Erwin Olaf's latest exhibition imagines the ultimate April Fool's prank
Haven’t you thought at some point, that you wish all of this was just an April Fool’s prank? That the coronavirus wasn’t real and that the reality we were living wasn’t actually real? Well, you’re not alone in that thought.
Photographer Erwin Olaf, well known for his witty yet melancholic work, started a new series this year titled “April Fool 2020” portraying his — and everyone else’s — wish that Covid-19 was just an April Fool’s prank.
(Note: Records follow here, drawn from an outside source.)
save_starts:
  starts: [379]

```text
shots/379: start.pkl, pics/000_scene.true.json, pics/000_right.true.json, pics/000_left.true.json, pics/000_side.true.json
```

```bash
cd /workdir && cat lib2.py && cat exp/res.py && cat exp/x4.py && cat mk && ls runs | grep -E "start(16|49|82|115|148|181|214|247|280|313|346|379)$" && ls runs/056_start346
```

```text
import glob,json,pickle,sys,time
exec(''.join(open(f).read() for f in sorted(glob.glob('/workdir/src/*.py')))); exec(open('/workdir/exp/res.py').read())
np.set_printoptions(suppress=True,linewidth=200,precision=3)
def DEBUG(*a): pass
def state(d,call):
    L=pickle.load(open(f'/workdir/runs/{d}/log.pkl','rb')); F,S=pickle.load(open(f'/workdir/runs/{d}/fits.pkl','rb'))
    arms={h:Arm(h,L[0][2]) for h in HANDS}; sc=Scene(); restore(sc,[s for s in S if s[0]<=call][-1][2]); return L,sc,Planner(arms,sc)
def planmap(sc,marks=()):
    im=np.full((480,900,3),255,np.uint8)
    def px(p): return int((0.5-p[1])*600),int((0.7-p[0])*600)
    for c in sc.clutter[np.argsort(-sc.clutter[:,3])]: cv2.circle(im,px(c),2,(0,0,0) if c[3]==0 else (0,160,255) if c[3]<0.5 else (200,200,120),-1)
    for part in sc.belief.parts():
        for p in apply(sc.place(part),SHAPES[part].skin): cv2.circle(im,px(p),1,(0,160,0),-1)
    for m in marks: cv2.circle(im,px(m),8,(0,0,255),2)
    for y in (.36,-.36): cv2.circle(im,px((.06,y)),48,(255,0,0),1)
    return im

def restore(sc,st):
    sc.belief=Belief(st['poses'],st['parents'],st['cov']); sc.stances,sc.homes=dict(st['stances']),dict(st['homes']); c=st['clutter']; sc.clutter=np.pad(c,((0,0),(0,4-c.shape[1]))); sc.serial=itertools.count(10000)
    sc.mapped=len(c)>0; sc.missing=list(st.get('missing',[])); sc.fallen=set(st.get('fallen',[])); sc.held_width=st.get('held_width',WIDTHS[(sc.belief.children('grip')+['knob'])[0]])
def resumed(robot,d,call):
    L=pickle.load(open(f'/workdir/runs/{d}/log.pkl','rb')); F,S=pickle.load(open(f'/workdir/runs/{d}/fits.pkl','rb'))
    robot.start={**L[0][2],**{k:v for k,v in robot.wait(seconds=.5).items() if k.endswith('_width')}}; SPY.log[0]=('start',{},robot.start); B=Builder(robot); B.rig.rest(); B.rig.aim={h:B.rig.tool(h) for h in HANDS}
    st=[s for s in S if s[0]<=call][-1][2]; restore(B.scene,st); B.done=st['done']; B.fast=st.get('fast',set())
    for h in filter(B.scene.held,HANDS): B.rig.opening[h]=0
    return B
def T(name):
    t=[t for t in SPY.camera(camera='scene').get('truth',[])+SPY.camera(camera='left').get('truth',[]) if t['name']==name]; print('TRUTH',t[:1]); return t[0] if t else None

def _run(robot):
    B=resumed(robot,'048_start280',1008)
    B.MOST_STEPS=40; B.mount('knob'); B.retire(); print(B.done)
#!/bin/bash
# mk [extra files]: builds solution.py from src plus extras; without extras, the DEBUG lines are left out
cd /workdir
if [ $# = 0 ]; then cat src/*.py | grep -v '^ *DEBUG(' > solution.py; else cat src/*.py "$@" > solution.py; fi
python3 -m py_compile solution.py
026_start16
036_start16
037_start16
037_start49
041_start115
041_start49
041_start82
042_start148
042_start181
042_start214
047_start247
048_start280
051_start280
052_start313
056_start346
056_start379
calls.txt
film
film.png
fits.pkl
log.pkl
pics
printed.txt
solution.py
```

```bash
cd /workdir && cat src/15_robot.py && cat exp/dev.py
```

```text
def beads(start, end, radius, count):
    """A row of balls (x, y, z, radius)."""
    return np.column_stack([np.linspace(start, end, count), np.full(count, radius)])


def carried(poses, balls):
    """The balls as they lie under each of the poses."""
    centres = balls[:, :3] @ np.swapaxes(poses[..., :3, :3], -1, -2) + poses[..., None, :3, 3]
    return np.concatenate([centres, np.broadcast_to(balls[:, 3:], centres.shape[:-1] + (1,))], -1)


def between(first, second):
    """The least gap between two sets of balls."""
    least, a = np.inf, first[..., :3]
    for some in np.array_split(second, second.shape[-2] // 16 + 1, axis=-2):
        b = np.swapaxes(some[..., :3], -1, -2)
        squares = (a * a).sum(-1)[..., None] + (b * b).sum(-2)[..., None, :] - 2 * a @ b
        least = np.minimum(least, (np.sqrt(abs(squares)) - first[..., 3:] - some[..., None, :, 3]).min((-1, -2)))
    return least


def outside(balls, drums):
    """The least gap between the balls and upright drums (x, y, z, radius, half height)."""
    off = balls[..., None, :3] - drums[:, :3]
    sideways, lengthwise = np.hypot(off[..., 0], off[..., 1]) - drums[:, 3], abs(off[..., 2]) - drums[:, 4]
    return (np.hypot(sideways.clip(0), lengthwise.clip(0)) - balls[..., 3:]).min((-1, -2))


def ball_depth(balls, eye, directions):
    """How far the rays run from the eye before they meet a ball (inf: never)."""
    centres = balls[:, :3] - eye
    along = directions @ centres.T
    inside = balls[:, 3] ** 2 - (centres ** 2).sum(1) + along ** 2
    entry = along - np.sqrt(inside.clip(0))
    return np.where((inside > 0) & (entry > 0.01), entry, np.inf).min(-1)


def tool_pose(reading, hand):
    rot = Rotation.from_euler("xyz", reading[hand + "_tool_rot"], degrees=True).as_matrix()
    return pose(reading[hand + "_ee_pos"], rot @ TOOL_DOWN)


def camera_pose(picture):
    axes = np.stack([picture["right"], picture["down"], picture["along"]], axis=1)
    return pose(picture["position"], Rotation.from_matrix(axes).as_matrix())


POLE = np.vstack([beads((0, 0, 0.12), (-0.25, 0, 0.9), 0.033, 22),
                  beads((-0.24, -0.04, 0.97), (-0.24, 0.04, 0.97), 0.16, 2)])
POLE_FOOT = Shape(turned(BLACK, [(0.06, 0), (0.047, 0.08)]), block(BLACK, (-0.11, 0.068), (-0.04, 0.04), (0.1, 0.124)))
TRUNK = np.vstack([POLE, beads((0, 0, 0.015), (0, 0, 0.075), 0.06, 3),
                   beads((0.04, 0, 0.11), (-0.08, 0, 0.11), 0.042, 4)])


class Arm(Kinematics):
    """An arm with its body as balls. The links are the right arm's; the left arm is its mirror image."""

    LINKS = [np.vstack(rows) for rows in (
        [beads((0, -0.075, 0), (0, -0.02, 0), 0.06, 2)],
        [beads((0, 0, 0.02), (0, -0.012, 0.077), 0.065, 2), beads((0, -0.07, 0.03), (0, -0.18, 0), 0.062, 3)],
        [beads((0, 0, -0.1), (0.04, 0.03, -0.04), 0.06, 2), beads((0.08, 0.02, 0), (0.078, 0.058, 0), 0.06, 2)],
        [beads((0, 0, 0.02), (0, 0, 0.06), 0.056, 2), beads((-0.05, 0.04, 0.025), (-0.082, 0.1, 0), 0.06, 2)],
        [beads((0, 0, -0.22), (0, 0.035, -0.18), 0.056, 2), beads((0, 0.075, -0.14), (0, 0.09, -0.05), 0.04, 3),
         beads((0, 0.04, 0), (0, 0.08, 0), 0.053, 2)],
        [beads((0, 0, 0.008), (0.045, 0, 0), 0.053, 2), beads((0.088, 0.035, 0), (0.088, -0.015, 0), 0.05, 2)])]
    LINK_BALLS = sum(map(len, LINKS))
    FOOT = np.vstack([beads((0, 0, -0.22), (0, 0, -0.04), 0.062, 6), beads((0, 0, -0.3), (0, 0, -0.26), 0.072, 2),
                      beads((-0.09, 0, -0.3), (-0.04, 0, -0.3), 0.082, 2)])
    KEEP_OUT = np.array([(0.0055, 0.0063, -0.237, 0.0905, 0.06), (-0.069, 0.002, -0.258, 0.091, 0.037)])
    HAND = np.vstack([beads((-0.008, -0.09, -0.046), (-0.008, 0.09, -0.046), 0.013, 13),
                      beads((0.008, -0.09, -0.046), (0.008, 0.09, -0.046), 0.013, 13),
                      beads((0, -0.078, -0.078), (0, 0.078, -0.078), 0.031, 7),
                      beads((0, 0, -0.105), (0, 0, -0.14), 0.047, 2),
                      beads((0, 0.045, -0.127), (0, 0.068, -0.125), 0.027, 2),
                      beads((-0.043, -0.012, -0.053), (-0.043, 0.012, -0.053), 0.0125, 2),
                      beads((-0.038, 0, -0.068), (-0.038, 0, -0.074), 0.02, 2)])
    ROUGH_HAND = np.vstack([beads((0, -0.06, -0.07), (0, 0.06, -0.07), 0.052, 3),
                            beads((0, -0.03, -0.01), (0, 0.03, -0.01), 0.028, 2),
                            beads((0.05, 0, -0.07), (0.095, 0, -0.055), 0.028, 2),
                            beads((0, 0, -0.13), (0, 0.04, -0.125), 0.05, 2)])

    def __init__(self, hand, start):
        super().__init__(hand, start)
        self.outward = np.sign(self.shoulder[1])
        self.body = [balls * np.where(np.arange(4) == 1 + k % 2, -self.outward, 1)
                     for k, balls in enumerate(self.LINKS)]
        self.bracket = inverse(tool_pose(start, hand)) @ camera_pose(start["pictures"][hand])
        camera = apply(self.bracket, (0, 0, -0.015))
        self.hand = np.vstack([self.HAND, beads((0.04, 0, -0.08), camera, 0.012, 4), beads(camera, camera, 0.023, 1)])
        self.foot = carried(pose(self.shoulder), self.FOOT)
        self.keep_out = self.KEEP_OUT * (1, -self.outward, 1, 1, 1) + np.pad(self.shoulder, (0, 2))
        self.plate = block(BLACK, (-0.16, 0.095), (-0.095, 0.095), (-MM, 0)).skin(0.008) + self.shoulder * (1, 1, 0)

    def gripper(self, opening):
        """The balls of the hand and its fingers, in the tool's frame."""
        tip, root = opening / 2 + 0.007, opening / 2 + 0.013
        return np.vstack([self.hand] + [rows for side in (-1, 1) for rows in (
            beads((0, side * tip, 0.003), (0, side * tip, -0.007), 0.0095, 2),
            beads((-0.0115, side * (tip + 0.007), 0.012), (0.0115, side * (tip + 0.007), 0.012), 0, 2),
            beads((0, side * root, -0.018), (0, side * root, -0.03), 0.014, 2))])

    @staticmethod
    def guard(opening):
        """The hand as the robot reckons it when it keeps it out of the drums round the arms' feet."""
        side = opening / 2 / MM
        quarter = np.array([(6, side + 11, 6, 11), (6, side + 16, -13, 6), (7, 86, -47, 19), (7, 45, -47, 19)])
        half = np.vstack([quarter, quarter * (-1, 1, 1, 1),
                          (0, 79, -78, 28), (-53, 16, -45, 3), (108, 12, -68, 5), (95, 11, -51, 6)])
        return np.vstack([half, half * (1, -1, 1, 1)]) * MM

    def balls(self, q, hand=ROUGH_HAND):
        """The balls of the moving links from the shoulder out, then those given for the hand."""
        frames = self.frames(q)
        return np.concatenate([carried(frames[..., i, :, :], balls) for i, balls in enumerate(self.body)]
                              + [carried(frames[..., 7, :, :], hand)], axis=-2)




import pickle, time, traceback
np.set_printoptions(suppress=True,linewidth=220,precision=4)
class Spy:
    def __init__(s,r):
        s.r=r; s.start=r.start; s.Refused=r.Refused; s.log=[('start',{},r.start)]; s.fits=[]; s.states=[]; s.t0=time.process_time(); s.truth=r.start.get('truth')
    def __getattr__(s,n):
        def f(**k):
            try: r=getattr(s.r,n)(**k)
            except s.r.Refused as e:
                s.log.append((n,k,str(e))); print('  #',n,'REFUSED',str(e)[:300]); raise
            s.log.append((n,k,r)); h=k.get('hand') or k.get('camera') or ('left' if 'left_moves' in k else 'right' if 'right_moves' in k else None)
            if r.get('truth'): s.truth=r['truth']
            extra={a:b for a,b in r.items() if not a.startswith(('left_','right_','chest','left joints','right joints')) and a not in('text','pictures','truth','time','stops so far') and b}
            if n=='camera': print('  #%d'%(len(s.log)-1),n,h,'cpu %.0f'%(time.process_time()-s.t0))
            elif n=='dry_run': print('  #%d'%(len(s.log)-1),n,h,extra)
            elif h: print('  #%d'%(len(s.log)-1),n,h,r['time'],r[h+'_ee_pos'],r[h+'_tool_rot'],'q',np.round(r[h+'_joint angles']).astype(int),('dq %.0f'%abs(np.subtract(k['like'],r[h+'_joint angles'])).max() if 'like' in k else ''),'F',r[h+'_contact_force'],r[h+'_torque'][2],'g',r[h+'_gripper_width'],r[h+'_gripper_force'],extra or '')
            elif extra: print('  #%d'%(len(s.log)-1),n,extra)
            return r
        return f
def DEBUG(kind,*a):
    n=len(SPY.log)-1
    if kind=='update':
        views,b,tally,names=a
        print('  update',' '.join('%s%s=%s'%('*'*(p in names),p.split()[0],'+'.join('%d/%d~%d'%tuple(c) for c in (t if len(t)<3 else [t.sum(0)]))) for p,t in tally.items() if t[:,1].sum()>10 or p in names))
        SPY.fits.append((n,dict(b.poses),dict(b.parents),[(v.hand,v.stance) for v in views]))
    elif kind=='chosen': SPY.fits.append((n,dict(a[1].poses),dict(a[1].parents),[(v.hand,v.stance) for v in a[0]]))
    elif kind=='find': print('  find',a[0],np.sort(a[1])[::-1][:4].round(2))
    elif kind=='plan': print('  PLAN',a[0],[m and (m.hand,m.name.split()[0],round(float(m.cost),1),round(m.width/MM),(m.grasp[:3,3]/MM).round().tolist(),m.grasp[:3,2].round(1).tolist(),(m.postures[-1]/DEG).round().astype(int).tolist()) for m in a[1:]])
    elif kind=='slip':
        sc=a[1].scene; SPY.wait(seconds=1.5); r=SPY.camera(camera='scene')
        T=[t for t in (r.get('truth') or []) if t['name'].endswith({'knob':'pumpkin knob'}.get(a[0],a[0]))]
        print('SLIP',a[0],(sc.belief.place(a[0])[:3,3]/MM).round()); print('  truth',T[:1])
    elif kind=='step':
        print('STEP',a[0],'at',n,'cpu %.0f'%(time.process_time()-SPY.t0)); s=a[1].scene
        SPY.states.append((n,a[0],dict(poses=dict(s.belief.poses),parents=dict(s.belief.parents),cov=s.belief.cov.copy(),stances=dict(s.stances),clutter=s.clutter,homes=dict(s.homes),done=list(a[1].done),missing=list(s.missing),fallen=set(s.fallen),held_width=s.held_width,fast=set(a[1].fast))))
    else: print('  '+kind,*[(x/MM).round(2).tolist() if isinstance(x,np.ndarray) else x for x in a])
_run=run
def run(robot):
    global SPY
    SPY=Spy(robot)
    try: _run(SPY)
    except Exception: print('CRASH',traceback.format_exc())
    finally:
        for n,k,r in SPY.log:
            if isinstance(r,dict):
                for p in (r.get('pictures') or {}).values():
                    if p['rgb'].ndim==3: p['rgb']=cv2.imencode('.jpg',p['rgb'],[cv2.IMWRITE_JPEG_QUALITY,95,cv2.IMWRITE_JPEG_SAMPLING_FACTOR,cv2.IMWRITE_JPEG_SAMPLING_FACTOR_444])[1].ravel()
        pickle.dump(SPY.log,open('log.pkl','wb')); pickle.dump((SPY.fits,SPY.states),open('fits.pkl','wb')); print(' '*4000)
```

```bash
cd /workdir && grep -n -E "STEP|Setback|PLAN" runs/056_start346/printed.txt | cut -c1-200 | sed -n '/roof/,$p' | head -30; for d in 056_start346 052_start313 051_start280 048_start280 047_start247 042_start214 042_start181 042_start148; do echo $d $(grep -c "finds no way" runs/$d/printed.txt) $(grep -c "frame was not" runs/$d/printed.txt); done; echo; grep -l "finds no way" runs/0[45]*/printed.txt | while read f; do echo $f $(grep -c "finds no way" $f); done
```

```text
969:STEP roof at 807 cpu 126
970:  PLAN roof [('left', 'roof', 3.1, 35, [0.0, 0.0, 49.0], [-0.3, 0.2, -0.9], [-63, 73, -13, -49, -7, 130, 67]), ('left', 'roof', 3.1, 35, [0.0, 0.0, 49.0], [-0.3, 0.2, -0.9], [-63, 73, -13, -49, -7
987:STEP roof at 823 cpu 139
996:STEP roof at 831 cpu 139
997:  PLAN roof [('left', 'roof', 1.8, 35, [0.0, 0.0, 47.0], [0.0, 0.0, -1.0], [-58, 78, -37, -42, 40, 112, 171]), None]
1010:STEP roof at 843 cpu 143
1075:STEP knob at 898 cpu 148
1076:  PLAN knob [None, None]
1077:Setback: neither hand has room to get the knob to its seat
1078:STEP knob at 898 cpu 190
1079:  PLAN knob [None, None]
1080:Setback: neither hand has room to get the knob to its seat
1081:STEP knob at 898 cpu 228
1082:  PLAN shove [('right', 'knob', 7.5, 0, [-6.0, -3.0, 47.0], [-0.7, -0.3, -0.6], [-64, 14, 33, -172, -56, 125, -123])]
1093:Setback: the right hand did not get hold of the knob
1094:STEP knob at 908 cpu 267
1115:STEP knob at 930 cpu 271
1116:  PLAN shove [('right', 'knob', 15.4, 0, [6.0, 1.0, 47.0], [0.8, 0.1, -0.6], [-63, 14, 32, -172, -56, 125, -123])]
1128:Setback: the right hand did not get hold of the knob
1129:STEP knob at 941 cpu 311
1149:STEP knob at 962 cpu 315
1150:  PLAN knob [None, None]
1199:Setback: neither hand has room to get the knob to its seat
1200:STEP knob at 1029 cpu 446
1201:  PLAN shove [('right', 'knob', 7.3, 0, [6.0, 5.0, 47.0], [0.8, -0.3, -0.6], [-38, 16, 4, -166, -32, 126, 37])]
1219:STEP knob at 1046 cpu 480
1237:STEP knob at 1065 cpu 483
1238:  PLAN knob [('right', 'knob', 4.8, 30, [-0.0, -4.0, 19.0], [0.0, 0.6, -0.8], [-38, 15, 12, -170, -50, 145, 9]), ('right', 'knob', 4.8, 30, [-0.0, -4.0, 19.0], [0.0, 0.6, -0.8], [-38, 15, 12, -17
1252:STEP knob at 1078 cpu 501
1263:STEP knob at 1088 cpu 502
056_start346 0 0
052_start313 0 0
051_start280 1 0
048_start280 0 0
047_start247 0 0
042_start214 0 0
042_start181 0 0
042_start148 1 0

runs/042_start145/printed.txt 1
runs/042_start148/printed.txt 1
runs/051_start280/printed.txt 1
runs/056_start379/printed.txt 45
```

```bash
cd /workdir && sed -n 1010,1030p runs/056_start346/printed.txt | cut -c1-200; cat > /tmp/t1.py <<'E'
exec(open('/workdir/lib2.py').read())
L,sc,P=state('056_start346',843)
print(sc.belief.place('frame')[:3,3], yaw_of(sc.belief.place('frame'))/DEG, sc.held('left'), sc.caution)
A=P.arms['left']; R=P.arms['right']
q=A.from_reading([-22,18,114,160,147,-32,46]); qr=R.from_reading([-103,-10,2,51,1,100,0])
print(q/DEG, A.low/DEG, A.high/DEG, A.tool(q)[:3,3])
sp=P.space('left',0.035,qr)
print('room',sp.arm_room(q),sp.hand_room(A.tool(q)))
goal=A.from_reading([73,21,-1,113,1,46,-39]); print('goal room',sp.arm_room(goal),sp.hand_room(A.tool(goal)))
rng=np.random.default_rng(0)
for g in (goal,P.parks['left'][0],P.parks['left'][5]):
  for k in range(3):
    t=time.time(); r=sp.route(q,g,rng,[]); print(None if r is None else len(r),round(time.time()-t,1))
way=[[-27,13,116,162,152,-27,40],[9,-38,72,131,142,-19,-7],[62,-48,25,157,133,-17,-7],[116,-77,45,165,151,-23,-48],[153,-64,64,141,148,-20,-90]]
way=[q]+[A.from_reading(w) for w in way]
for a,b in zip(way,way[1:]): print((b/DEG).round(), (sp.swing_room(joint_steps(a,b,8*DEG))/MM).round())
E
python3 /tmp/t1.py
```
K.O.N.G Gallery, located in central Seoul, has invited Olaf as the second artist to take part in a series of its Covid-19 exhibitions that started in May with Jen Pak’s solo exhibition.
“The visual narrative of ‘April Fool 2020’ gives shape to the emotions and images that paralyzed me after we all suddenly woke up in the surreal nightmare of this pandemic,” Olaf said. “Fear and powerlessness have dominated me for a few weeks now; I feel like an insignificant extra in some morbid film, the conclusion of which is entirely unknown. The plane in which we are all sitting has lost its engines — the benevolent silence is only a harbinger for what is still to come.”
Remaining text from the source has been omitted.